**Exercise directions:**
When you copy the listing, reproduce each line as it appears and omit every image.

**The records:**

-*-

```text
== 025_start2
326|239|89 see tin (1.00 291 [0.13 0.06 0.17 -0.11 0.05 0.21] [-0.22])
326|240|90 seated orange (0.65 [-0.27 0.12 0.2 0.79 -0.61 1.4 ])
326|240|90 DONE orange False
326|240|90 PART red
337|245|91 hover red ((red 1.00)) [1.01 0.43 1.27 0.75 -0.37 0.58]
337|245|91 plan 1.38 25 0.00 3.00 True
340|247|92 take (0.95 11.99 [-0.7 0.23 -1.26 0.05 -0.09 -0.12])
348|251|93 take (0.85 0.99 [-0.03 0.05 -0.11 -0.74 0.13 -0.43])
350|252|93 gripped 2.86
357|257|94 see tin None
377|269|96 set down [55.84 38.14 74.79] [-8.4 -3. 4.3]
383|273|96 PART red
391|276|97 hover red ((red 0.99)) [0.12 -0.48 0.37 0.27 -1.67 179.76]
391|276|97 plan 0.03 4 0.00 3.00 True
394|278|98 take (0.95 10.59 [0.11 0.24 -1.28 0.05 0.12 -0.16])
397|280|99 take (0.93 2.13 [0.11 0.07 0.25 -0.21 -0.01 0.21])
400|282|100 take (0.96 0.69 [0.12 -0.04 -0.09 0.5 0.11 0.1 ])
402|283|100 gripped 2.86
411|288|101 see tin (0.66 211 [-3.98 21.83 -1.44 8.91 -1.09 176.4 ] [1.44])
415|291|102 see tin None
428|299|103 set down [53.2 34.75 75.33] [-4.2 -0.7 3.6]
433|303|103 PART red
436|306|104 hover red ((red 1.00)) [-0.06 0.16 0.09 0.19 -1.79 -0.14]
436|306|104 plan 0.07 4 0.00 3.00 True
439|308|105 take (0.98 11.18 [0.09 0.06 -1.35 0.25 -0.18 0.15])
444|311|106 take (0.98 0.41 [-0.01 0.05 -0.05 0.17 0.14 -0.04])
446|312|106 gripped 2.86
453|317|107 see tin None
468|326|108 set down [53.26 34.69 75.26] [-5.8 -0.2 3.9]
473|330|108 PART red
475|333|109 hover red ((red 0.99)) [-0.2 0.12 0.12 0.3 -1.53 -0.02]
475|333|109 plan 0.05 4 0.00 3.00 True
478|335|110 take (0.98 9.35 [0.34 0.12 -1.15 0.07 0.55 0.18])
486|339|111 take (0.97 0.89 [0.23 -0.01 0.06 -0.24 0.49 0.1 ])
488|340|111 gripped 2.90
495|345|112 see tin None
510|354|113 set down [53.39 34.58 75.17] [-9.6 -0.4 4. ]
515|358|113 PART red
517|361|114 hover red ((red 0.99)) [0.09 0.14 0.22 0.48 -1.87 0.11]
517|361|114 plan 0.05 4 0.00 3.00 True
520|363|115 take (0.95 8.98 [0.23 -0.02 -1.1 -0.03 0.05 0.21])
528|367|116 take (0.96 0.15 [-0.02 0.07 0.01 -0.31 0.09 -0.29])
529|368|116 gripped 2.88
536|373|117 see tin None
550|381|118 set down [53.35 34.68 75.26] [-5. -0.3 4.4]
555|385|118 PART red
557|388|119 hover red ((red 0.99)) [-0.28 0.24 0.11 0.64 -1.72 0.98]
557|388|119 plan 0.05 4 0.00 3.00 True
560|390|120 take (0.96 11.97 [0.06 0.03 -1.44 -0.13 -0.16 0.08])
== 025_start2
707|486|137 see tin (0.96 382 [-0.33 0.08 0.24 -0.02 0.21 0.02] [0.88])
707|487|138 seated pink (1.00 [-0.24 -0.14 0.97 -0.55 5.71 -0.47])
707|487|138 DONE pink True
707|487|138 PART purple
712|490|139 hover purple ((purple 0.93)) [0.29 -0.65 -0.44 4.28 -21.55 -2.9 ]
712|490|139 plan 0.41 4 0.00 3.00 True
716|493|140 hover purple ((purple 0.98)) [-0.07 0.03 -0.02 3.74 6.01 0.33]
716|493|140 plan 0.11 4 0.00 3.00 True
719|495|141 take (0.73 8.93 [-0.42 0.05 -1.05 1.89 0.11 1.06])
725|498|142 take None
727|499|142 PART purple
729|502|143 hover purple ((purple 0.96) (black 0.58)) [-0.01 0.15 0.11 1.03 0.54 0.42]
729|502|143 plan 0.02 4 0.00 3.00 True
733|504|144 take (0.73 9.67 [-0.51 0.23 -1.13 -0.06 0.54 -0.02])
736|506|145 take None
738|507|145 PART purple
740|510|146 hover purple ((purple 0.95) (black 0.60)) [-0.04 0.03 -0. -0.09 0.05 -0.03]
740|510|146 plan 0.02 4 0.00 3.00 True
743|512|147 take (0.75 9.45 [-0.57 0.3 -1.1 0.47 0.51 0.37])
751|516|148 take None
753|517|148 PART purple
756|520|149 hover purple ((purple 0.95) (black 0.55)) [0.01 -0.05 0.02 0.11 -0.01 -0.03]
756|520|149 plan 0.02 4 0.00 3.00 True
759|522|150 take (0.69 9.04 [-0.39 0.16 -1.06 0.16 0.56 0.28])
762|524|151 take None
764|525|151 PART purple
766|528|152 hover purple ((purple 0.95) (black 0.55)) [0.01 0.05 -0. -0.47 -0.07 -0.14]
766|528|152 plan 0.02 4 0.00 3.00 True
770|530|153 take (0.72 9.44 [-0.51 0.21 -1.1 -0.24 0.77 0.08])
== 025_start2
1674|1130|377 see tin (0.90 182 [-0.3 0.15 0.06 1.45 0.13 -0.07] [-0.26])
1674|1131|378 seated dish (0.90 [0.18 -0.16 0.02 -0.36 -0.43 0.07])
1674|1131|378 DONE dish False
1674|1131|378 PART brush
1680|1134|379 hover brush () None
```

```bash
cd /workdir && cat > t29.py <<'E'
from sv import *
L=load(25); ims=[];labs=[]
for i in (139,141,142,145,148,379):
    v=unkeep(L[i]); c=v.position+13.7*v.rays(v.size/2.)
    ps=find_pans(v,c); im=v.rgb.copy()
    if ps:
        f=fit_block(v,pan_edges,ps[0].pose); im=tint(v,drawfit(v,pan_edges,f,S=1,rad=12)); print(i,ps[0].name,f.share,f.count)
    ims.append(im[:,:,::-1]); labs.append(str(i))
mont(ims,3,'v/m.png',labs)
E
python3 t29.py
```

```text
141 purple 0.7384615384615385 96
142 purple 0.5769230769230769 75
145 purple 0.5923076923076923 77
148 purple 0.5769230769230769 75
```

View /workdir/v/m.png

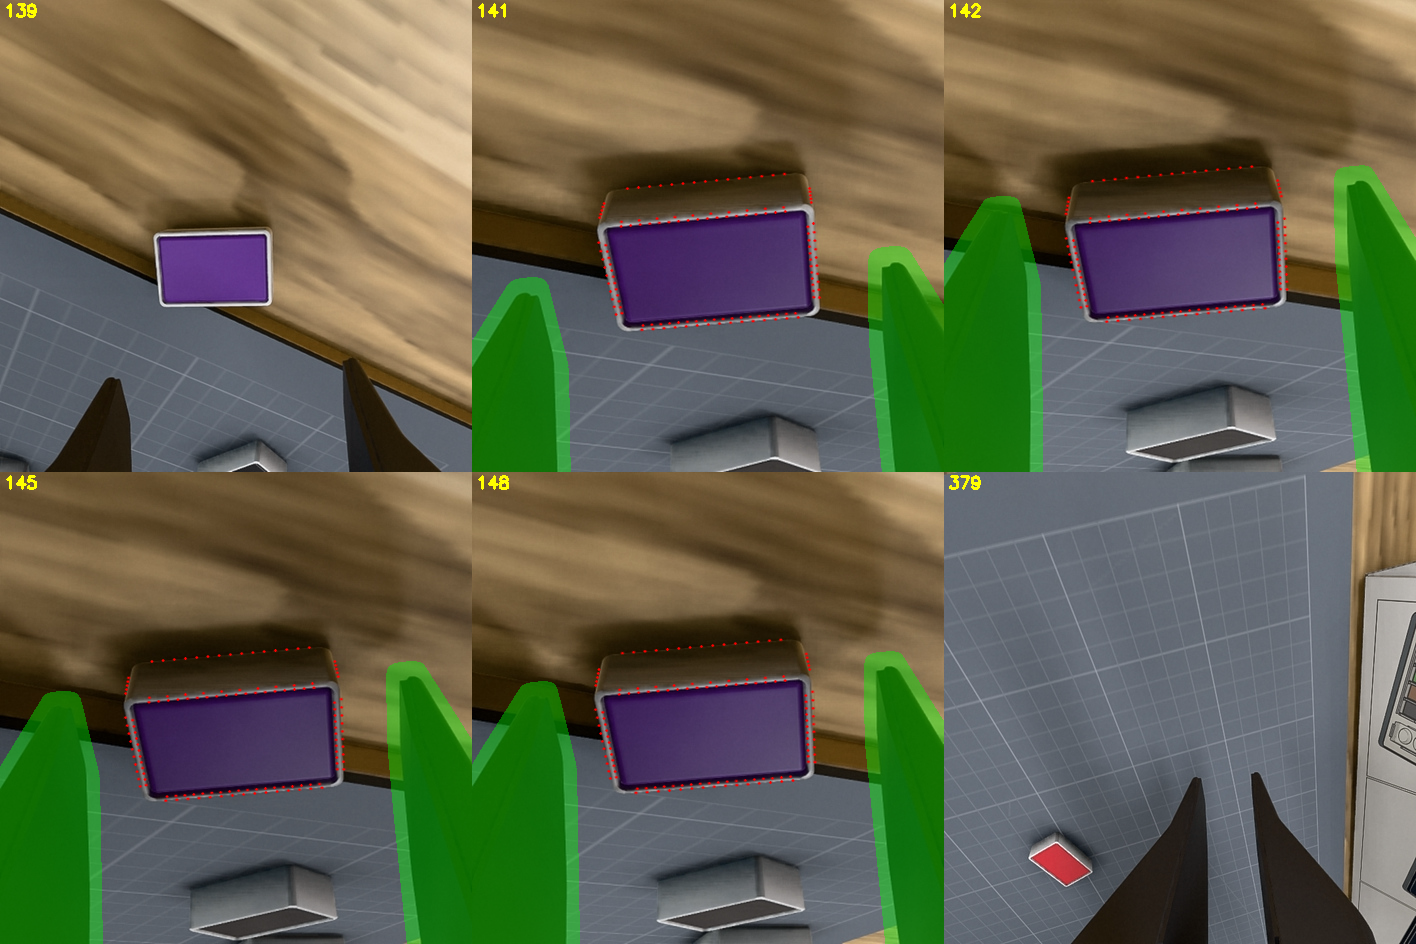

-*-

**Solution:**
```text
== 025_start2
326|239|89 see tin (1.00 291 [0.13 0.06 0.17 -0.11 0.05 0.21] [-0.22])
326|240|90 seated orange (0.65 [-0.27 0.12 0.2 0.79 -0.61 1.4 ])
326|240|90 DONE orange False
326|240|90 PART red
337|245|91 hover red ((red 1.00)) [1.01 0.43 1.27 0.75 -0.37 0.58]
337|245|91 plan 1.38 25 0.00 3.00 True
340|247|92 take (0.95 11.99 [-0.7 0.23 -1.26 0.05 -0.09 -0.12])
348|251|93 take (0.85 0.99 [-0.03 0.05 -0.11 -0.74 0.13 -0.43])
350|252|93 gripped 2.86
357|257|94 see tin None
377|269|96 set down [55.84 38.14 74.79] [-8.4 -3. 4.3]
383|273|96 PART red
391|276|97 hover red ((red 0.99)) [0.12 -0.48 0.37 0.27 -1.67 179.76]
391|276|97 plan 0.03 4 0.00 3.00 True
394|278|98 take (0.95 10.59 [0.11 0.24 -1.28 0.05 0.12 -0.16])
397|280|99 take (0.93 2.13 [0.11 0.07 0.25 -0.21 -0.01 0.21])
400|282|100 take (0.96 0.69 [0.12 -0.04 -0.09 0.5 0.11 0.1 ])
402|283|100 gripped 2.86
411|288|101 see tin (0.66 211 [-3.98 21.83 -1.44 8.91 -1.09 176.4 ] [1.44])
415|291|102 see tin None
428|299|103 set down [53.2 34.75 75.33] [-4.2 -0.7 3.6]
433|303|103 PART red
436|306|104 hover red ((red 1.00)) [-0.06 0.16 0.09 0.19 -1.79 -0.14]
436|306|104 plan 0.07 4 0.00 3.00 True
439|308|105 take (0.98 11.18 [0.09 0.06 -1.35 0.25 -0.18 0.15])
444|311|106 take (0.98 0.41 [-0.01 0.05 -0.05 0.17 0.14 -0.04])
446|312|106 gripped 2.86
453|317|107 see tin None
468|326|108 set down [53.26 34.69 75.26] [-5.8 -0.2 3.9]
473|330|108 PART red
475|333|109 hover red ((red 0.99)) [-0.2 0.12 0.12 0.3 -1.53 -0.02]
475|333|109 plan 0.05 4 0.00 3.00 True
478|335|110 take (0.98 9.35 [0.34 0.12 -1.15 0.07 0.55 0.18])
486|339|111 take (0.97 0.89 [0.23 -0.01 0.06 -0.24 0.49 0.1 ])
488|340|111 gripped 2.90
495|345|112 see tin None
510|354|113 set down [53.39 34.58 75.17] [-9.6 -0.4 4. ]
515|358|113 PART red
517|361|114 hover red ((red 0.99)) [0.09 0.14 0.22 0.48 -1.87 0.11]
517|361|114 plan 0.05 4 0.00 3.00 True
520|363|115 take (0.95 8.98 [0.23 -0.02 -1.1 -0.03 0.05 0.21])
528|367|116 take (0.96 0.15 [-0.02 0.07 0.01 -0.31 0.09 -0.29])
529|368|116 gripped 2.88
536|373|117 see tin None
550|381|118 set down [53.35 34.68 75.26] [-5. -0.3 4.4]
555|385|118 PART red
557|388|119 hover red ((red 0.99)) [-0.28 0.24 0.11 0.64 -1.72 0.98]
557|388|119 plan 0.05 4 0.00 3.00 True
560|390|120 take (0.96 11.97 [0.06 0.03 -1.44 -0.13 -0.16 0.08])
== 025_start2
707|486|137 see tin (0.96 382 [-0.33 0.08 0.24 -0.02 0.21 0.02] [0.88])
707|487|138 seated pink (1.00 [-0.24 -0.14 0.97 -0.55 5.71 -0.47])
707|487|138 DONE pink True
707|487|138 PART purple
712|490|139 hover purple ((purple 0.93)) [0.29 -0.65 -0.44 4.28 -21.55 -2.9 ]
712|490|139 plan 0.41 4 0.00 3.00 True
716|493|140 hover purple ((purple 0.98)) [-0.07 0.03 -0.02 3.74 6.01 0.33]
716|493|140 plan 0.11 4 0.00 3.00 True
719|495|141 take (0.73 8.93 [-0.42 0.05 -1.05 1.89 0.11 1.06])
725|498|142 take None
727|499|142 PART purple
729|502|143 hover purple ((purple 0.96) (black 0.58)) [-0.01 0.15 0.11 1.03 0.54 0.42]
729|502|143 plan 0.02 4 0.00 3.00 True
733|504|144 take (0.73 9.67 [-0.51 0.23 -1.13 -0.06 0.54 -0.02])
736|506|145 take None
738|507|145 PART purple
740|510|146 hover purple ((purple 0.95) (black 0.60)) [-0.04 0.03 -0. -0.09 0.05 -0.03]
740|510|146 plan 0.02 4 0.00 3.00 True
743|512|147 take (0.75 9.45 [-0.57 0.3 -1.1 0.47 0.51 0.37])
751|516|148 take None
753|517|148 PART purple
756|520|149 hover purple ((purple 0.95) (black 0.55)) [0.01 -0.05 0.02 0.11 -0.01 -0.03]
756|520|149 plan 0.02 4 0.00 3.00 True
759|522|150 take (0.69 9.04 [-0.39 0.16 -1.06 0.16 0.56 0.28])
762|524|151 take None
764|525|151 PART purple
766|528|152 hover purple ((purple 0.95) (black 0.55)) [0.01 0.05 -0. -0.47 -0.07 -0.14]
766|528|152 plan 0.02 4 0.00 3.00 True
770|530|153 take (0.72 9.44 [-0.51 0.21 -1.1 -0.24 0.77 0.08])
== 025_start2
1674|1130|377 see tin (0.90 182 [-0.3 0.15 0.06 1.45 0.13 -0.07] [-0.26])
1674|1131|378 seated dish (0.90 [0.18 -0.16 0.02 -0.36 -0.43 0.07])
1674|1131|378 DONE dish False
1674|1131|378 PART brush
1680|1134|379 hover brush () None
```

```bash
cd /workdir && cat > t29.py <<'E'
from sv import *
L=load(25); ims=[];labs=[]
for i in (139,141,142,145,148,379):
    v=unkeep(L[i]); c=v.position+13.7*v.rays(v.size/2.)
    ps=find_pans(v,c); im=v.rgb.copy()
    if ps:
        f=fit_block(v,pan_edges,ps[0].pose); im=tint(v,drawfit(v,pan_edges,f,S=1,rad=12)); print(i,ps[0].name,f.share,f.count)
    ims.append(im[:,:,::-1]); labs.append(str(i))
mont(ims,3,'v/m.png',labs)
E
python3 t29.py
```

```text
141 purple 0.7384615384615385 96
142 purple 0.5769230769230769 75
145 purple 0.5923076923076923 77
148 purple 0.5769230769230769 75
```

View /workdir/v/m.png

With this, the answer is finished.